For critical thinking, the most valuable preparation is regular discussion of arguments, newspaper opinion pieces, science articles, ethical dilemmas, with an adult who asks "how do you know?" and "does that follow?" rather than accepting initial answers. A student who has been regularly challenged to justify their conclusions, to spot the gap between evidence and claim, and to acknowledge when an argument is weaker than it first appeared will arrive at the test with the analytical reflexes that critical thinking questions demand.

For problem solving, the most valuable preparation is exposure to logic puzzles, constraint problems, and lateral thinking exercises, not as test practice but as genuine intellectual engagement. Sudoku, KenKen, river-crossing puzzles, and similar problems all develop the structured deductive reasoning that the Thinking Skills section rewards. The student who finds these puzzles genuinely interesting and works through them regularly is developing the right capacity; the one who works through them reluctantly as test preparation is getting significantly less benefit.

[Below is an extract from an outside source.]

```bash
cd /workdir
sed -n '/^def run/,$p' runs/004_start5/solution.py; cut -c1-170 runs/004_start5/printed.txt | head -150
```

Read every word, and only the words given

A recurring source of errors in Thinking Skills questions is either missing a critical word in the problem statement or importing an assumption that is not stated. Both errors produce confident wrong answers: the first because the student has solved a slightly different problem from the one asked; the second because the student has reasoned from premises that are not actually available.

The discipline of reading slowly and completely, especially under time pressure, when the instinct is to skim, is one of the highest-leverage habits for this section. A student who reads a problem statement once and answers is more likely to miss a qualifier ("some", "all", "only", "never") that changes the correct answer entirely. A student who reads carefully, identifies every constraint, and answers only from what is explicitly given will make fewer of these errors regardless of how difficult the content of the question is.

Manage time differently than in other sections

Thinking Skills questions are variable in difficulty in a way that is not always predictable from their length or apparent complexity. A short problem that requires several deductive steps can take longer than a longer passage-based argument question that has a clear structure. Students who allocate time based on question length rather than their own progress will regularly find themselves either rushing through solvable problems or stuck on genuinely difficult ones with no strategy for moving on.

The most effective time management approach is the same as for mathematics: a first pass at speed, answering everything that yields within thirty to forty seconds, followed by deliberate return to the remaining questions in order of apparent tractability. Questions that become clearer on a second reading should be prioritised over ones that remain opaque, a fresh perspective after a minute away from a problem frequently produces the insight that direct engagement did not.

At Shoreline, Thinking Skills preparation is built around a simple observation: the students who do best in this section are the ones who find the problems genuinely interesting. Not the ones who have completed the most practice papers, but the ones who engage with a novel argument or puzzle as an intellectual challenge rather than a test hurdle. Our preparation aims to develop that orientation, to build the habit of approaching an unfamiliar problem with curiosity rather than anxiety. When that habit is in place, the specific question formats the test uses become almost incidental. A student who genuinely enjoys reasoning through difficult problems is already most of the way there.